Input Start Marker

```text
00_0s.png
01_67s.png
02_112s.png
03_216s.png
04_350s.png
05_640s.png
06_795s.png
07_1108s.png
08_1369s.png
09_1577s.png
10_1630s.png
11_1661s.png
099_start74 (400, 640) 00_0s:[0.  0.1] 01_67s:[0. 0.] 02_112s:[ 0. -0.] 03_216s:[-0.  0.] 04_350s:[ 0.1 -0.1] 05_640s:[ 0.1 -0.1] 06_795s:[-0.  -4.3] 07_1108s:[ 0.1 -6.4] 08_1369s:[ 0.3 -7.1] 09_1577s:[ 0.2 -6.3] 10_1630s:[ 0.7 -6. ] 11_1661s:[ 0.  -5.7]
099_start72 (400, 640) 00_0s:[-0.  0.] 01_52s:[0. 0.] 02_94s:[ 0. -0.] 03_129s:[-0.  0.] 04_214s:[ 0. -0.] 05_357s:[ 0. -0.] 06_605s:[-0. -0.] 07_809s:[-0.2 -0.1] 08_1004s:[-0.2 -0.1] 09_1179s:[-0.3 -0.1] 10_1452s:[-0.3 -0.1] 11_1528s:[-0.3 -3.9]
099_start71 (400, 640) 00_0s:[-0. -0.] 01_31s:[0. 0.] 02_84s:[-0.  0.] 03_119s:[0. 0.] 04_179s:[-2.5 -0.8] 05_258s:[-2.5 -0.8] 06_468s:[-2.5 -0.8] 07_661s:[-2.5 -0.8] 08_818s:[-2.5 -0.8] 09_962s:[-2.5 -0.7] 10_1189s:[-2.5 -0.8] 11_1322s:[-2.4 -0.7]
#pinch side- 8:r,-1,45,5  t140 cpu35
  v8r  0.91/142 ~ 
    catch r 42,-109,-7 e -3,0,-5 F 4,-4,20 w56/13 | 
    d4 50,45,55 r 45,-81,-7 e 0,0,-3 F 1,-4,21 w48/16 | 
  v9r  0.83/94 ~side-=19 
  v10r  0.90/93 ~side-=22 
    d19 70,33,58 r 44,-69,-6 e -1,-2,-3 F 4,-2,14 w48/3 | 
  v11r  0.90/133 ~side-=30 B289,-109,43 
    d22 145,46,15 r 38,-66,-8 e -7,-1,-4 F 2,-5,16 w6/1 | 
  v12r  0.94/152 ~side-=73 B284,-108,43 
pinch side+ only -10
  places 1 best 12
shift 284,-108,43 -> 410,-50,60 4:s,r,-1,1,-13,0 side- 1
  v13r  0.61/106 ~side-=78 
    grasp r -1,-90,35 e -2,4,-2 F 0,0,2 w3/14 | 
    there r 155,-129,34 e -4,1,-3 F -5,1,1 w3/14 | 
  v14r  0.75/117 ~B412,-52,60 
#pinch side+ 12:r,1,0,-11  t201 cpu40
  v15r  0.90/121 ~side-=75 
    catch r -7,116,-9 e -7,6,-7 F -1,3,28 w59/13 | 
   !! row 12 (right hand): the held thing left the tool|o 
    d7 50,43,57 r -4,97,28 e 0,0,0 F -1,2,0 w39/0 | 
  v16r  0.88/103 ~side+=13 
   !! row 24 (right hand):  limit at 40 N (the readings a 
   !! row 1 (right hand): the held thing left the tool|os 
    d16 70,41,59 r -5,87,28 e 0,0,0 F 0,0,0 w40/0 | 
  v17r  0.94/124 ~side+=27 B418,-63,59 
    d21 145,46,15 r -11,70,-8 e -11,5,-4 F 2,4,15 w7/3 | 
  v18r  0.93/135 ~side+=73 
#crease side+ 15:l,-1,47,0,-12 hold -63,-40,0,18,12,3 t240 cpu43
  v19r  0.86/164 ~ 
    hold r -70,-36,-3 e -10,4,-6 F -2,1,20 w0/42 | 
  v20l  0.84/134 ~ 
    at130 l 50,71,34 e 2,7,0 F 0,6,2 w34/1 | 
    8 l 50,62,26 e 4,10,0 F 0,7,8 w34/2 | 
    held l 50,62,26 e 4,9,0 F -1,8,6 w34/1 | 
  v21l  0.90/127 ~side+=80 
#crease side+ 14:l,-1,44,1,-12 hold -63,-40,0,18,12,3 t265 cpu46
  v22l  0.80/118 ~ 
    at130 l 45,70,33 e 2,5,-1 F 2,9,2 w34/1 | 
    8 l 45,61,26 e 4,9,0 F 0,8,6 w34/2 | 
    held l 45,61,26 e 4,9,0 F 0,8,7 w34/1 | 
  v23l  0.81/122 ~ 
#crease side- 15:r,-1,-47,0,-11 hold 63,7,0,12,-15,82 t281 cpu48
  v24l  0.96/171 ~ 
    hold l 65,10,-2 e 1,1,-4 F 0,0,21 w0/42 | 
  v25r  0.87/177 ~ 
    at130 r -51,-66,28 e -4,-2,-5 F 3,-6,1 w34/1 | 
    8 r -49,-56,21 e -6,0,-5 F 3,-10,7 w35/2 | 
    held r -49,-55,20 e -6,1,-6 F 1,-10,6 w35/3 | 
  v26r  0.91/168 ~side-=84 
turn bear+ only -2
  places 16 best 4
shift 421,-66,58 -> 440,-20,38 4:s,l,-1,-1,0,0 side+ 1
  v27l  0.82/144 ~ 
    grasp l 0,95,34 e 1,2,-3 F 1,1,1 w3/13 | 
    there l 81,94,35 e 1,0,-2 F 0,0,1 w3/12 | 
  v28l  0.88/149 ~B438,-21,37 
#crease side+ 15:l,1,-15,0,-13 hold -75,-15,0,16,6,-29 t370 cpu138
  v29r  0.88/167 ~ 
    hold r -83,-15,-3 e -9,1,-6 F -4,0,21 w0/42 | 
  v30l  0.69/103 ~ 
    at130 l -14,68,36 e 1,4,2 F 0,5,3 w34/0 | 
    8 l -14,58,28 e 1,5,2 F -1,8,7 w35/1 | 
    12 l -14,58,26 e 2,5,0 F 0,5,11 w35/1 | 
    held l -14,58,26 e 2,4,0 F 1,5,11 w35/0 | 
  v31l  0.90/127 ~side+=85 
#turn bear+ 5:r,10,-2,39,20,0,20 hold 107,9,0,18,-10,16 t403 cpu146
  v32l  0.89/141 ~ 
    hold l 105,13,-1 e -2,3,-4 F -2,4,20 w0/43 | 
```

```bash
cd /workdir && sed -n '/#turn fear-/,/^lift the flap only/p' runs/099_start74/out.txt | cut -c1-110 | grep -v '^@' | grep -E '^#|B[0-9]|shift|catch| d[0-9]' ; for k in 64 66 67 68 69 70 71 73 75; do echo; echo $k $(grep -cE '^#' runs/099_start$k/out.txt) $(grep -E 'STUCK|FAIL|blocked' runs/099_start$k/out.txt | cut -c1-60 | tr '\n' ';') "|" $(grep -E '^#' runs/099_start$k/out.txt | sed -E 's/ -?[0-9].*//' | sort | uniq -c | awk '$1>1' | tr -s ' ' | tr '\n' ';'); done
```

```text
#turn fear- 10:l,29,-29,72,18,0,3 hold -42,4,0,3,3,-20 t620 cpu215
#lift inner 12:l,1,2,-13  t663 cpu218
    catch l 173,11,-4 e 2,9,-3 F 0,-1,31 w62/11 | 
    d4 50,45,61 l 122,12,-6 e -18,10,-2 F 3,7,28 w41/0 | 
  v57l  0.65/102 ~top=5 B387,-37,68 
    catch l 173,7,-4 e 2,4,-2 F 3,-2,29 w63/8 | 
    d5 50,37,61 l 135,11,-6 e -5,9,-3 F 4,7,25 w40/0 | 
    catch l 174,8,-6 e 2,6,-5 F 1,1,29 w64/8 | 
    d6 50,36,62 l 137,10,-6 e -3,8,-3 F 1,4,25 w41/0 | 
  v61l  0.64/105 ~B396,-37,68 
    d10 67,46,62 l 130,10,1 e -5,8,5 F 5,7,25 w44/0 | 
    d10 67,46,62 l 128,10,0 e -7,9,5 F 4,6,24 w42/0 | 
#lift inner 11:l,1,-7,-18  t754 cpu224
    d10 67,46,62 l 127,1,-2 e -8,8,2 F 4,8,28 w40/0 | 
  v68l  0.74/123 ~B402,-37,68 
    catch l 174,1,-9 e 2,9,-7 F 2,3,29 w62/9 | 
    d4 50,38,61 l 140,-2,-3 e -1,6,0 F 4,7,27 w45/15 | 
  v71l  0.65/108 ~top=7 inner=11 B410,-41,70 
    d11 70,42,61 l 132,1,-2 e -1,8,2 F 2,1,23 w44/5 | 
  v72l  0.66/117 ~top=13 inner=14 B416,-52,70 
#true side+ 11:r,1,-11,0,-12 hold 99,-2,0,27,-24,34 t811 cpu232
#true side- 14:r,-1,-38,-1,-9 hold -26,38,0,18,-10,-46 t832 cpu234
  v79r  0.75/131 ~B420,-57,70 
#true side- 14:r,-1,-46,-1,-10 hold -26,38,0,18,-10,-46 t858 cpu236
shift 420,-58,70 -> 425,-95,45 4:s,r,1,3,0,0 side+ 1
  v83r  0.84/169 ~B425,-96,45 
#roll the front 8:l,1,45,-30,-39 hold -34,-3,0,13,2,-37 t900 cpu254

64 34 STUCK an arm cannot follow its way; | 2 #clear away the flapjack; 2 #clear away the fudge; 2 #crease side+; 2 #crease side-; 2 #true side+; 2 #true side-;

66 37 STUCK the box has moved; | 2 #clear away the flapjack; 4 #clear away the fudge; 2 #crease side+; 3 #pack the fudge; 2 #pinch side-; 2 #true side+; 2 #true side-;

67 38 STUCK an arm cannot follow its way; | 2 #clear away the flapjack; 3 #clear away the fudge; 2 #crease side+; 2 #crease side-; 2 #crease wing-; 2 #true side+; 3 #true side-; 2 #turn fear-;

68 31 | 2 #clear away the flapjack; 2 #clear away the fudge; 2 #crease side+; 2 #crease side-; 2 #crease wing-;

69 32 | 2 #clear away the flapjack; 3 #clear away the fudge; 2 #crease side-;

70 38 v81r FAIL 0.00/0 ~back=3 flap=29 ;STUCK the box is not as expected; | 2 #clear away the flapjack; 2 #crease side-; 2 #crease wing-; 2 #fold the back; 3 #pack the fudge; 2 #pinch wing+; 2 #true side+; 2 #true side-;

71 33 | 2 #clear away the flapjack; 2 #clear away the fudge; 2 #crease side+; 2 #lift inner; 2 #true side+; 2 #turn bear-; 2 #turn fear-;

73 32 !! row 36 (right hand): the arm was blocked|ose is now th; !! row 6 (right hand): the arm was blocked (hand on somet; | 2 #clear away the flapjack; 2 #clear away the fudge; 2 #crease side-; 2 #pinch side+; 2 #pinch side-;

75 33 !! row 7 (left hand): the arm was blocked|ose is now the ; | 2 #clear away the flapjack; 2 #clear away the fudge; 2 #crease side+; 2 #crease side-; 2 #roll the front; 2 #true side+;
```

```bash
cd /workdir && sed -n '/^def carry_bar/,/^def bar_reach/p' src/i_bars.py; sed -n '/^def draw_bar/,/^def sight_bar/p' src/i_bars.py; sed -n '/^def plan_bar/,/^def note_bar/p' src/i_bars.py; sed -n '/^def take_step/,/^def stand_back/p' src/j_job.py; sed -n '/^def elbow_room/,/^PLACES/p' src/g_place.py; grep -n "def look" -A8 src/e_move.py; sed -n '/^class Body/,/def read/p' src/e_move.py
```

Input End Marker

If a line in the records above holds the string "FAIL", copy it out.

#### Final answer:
cd /workdir && sed -n '/#turn fear-/,/^lift the flap only/p' runs/099_start74/out.txt | cut -c1-110 | grep -v '^@' | grep -E '^#|B[0-9]|shift|catch| d[0-9]' ; for k in 64 66 67 68 69 70 71 73 75; do echo; echo $k $(grep -cE '^#' runs/099_start$k/out.txt) $(grep -E 'STUCK|FAIL|blocked' runs/099_start$k/out.txt | cut -c1-60 | tr '\n' ';') "|" $(grep -E '^#' runs/099_start$k/out.txt | sed -E 's/ -?[0-9].*//' | sort | uniq -c | awk '$1>1' | tr -s ' ' | tr '\n' ';'); done
70 38 v81r FAIL 0.00/0 ~back=3 flap=29 ;STUCK the box is not as expected; | 2 #clear away the flapjack; 2 #crease side-; 2 #crease wing-; 2 #fold the back; 3 #pack the fudge; 2 #pinch wing+; 2 #true side+; 2 #true side-;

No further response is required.